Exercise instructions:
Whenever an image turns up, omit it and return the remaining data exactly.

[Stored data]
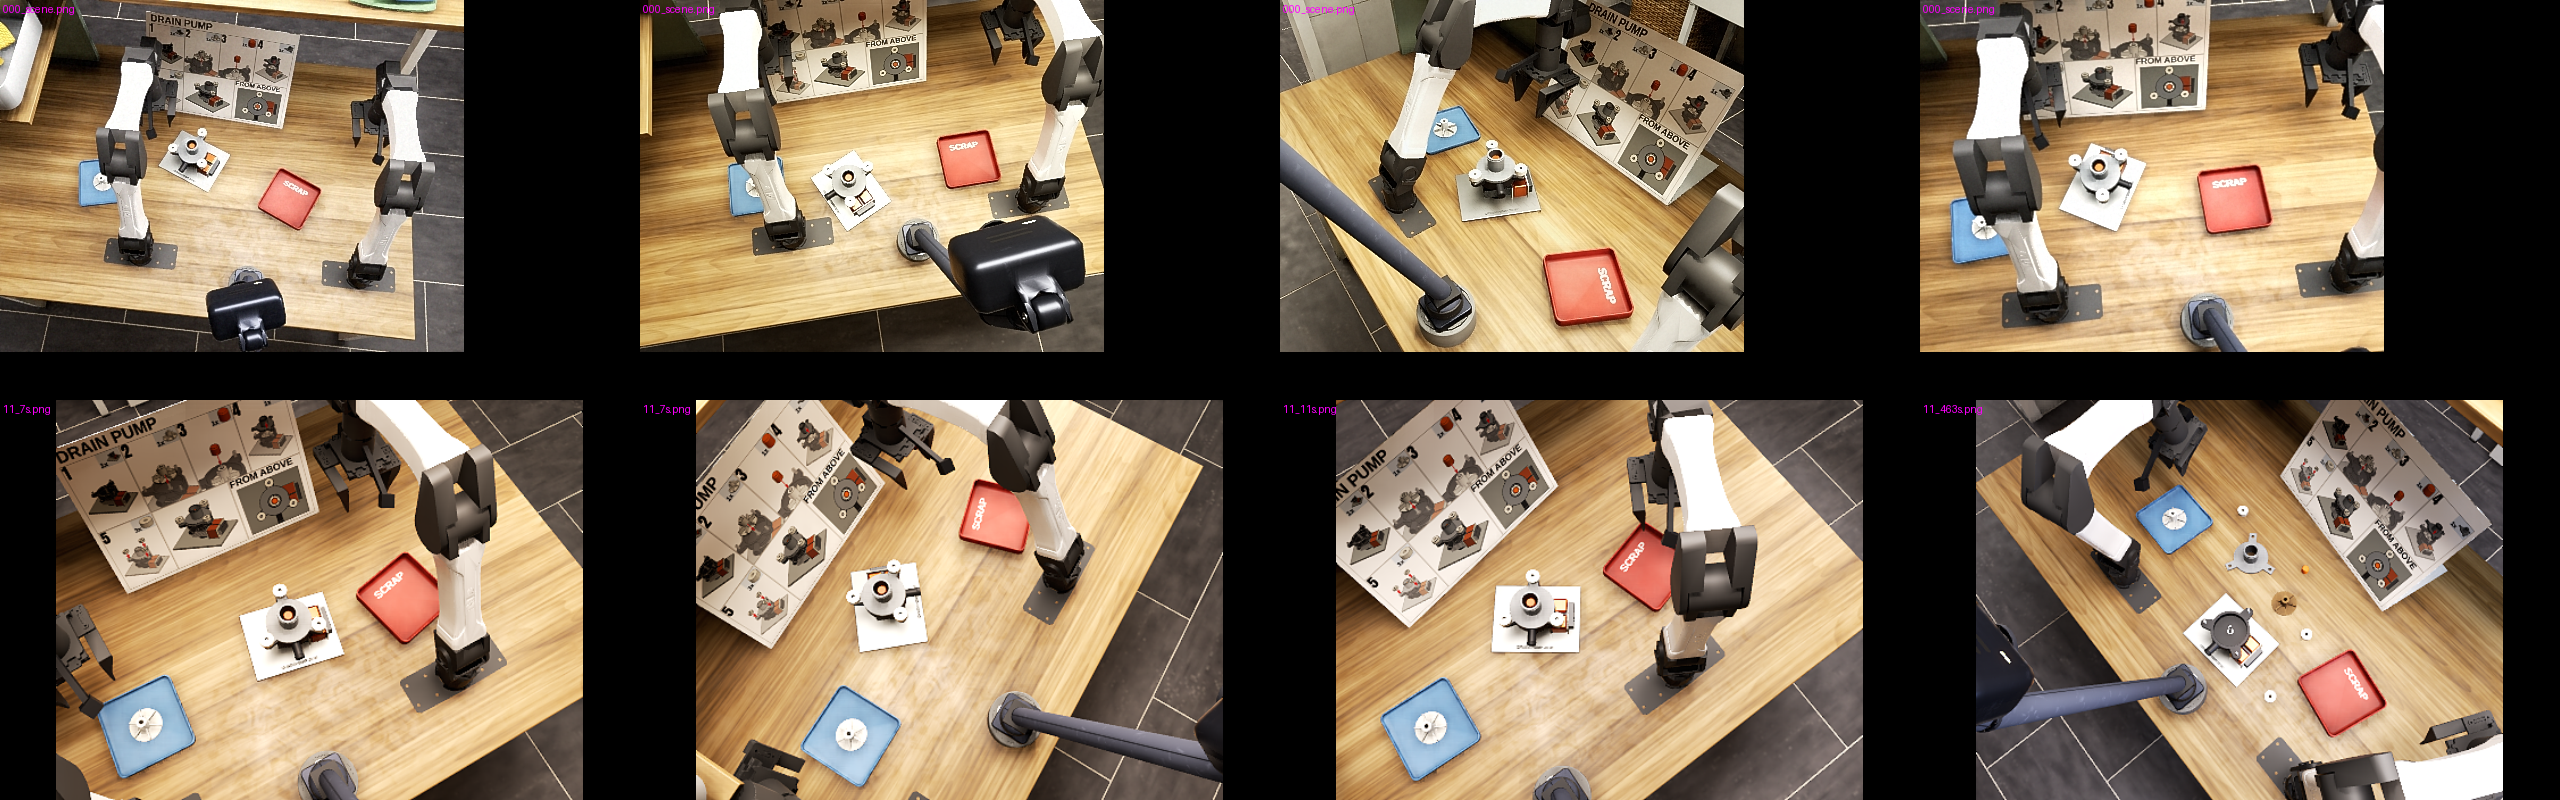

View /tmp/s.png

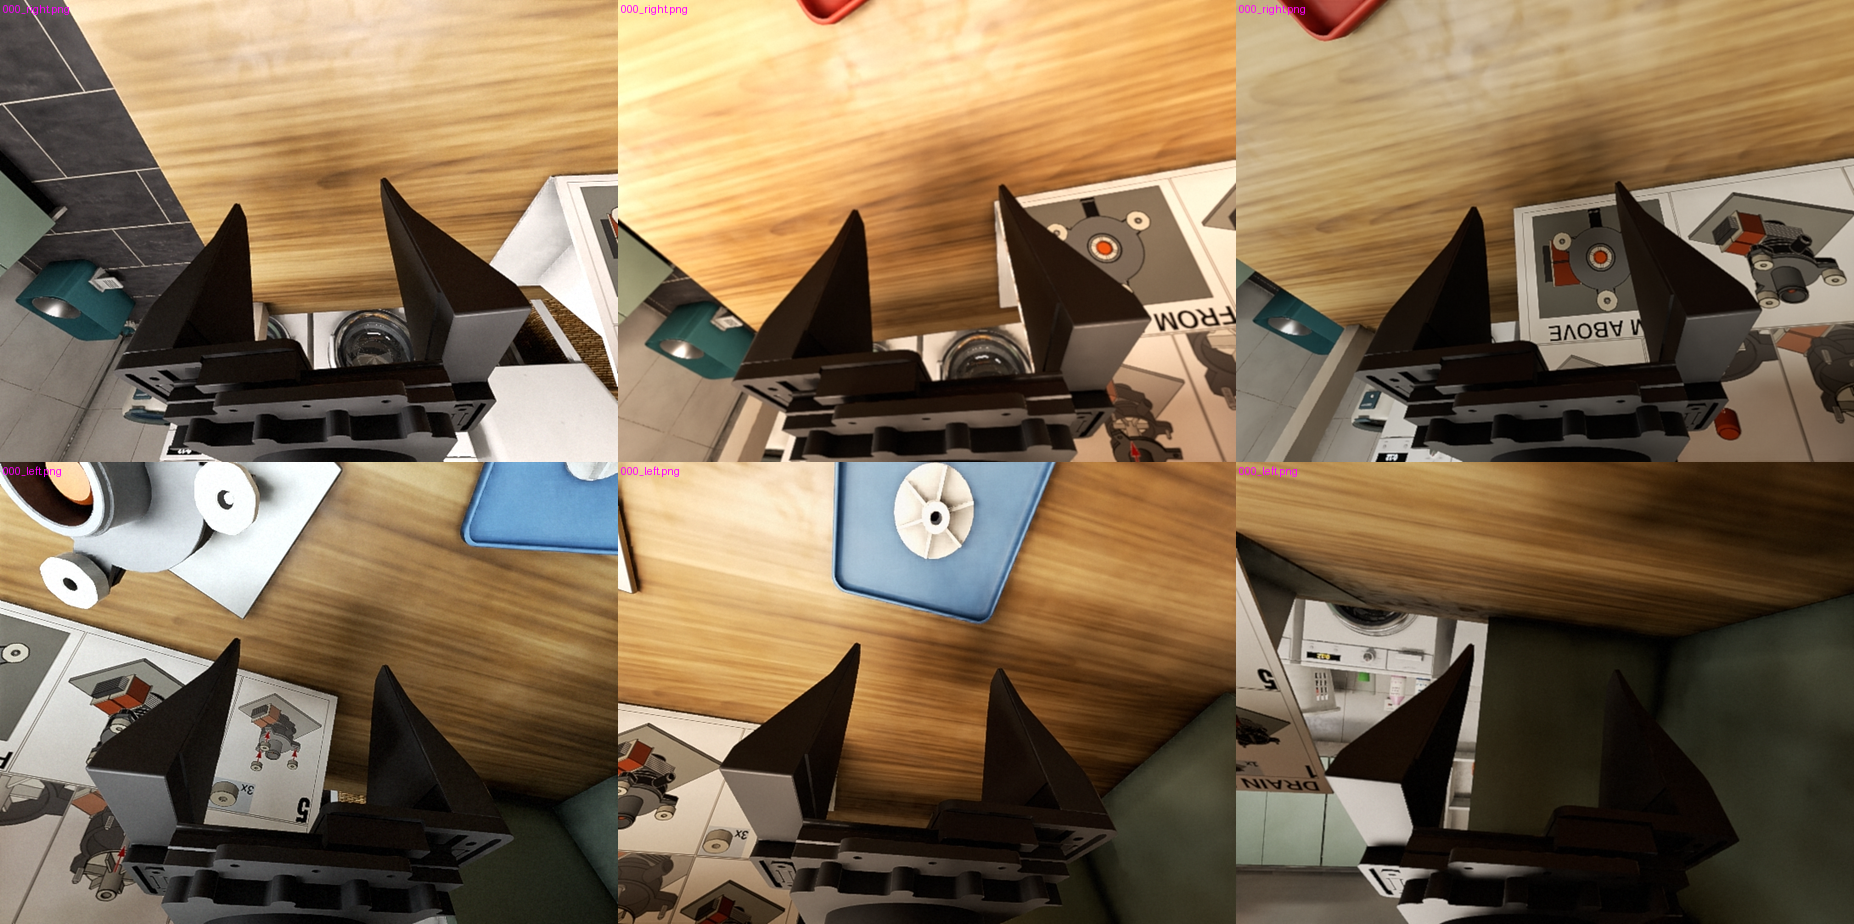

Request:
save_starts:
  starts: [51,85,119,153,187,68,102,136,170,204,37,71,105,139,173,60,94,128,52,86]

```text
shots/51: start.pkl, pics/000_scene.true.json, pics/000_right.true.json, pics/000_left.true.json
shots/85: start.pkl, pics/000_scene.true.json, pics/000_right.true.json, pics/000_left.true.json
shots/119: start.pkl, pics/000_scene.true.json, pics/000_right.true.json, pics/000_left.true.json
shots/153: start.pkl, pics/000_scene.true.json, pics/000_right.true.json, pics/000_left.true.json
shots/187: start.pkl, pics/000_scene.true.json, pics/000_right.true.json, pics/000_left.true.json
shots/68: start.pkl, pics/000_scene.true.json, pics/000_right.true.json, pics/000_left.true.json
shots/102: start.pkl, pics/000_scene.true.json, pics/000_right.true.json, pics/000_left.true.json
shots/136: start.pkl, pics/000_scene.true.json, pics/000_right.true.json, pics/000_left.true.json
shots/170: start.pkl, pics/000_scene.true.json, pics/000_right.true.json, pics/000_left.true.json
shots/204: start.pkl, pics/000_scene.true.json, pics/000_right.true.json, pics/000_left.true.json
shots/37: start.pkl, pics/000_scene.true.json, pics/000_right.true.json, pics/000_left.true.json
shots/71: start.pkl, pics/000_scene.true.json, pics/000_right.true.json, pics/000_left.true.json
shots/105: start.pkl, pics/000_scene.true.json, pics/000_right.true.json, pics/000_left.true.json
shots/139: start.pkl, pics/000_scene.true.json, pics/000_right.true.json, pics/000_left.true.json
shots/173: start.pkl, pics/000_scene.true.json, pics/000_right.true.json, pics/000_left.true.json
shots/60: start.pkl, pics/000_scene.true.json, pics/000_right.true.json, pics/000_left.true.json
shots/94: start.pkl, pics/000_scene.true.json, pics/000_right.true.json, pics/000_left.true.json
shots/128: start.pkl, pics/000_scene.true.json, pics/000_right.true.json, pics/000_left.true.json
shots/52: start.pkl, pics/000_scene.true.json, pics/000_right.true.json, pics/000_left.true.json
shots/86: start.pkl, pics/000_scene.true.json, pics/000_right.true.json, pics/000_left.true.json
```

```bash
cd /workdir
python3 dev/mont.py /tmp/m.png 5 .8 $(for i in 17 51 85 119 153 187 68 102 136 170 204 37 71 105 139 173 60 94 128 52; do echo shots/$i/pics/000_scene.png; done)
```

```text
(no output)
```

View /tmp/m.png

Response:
View /tmp/s.png


Request:
save_starts:
  starts: [51,85,119,153,187,68,102,136,170,204,37,71,105,139,173,60,94,128,52,86]

```text
shots/51: start.pkl, pics/000_scene.true.json, pics/000_right.true.json, pics/000_left.true.json
shots/85: start.pkl, pics/000_scene.true.json, pics/000_right.true.json, pics/000_left.true.json
shots/119: start.pkl, pics/000_scene.true.json, pics/000_right.true.json, pics/000_left.true.json
shots/153: start.pkl, pics/000_scene.true.json, pics/000_right.true.json, pics/000_left.true.json
shots/187: start.pkl, pics/000_scene.true.json, pics/000_right.true.json, pics/000_left.true.json
shots/68: start.pkl, pics/000_scene.true.json, pics/000_right.true.json, pics/000_left.true.json
shots/102: start.pkl, pics/000_scene.true.json, pics/000_right.true.json, pics/000_left.true.json
shots/136: start.pkl, pics/000_scene.true.json, pics/000_right.true.json, pics/000_left.true.json
shots/170: start.pkl, pics/000_scene.true.json, pics/000_right.true.json, pics/000_left.true.json
shots/204: start.pkl, pics/000_scene.true.json, pics/000_right.true.json, pics/000_left.true.json
shots/37: start.pkl, pics/000_scene.true.json, pics/000_right.true.json, pics/000_left.true.json
shots/71: start.pkl, pics/000_scene.true.json, pics/000_right.true.json, pics/000_left.true.json
shots/105: start.pkl, pics/000_scene.true.json, pics/000_right.true.json, pics/000_left.true.json
shots/139: start.pkl, pics/000_scene.true.json, pics/000_right.true.json, pics/000_left.true.json
shots/173: start.pkl, pics/000_scene.true.json, pics/000_right.true.json, pics/000_left.true.json
shots/60: start.pkl, pics/000_scene.true.json, pics/000_right.true.json, pics/000_left.true.json
shots/94: start.pkl, pics/000_scene.true.json, pics/000_right.true.json, pics/000_left.true.json
shots/128: start.pkl, pics/000_scene.true.json, pics/000_right.true.json, pics/000_left.true.json
shots/52: start.pkl, pics/000_scene.true.json, pics/000_right.true.json, pics/000_left.true.json
shots/86: start.pkl, pics/000_scene.true.json, pics/000_right.true.json, pics/000_left.true.json
```

```bash
cd /workdir
python3 dev/mont.py /tmp/m.png 5 .8 $(for i in 17 51 85 119 153 187 68 102 136 170 204 37 71 105 139 173 60 94 128 52; do echo shots/$i/pics/000_scene.png; done)
```

```text
(no output)
```

View /tmp/m.png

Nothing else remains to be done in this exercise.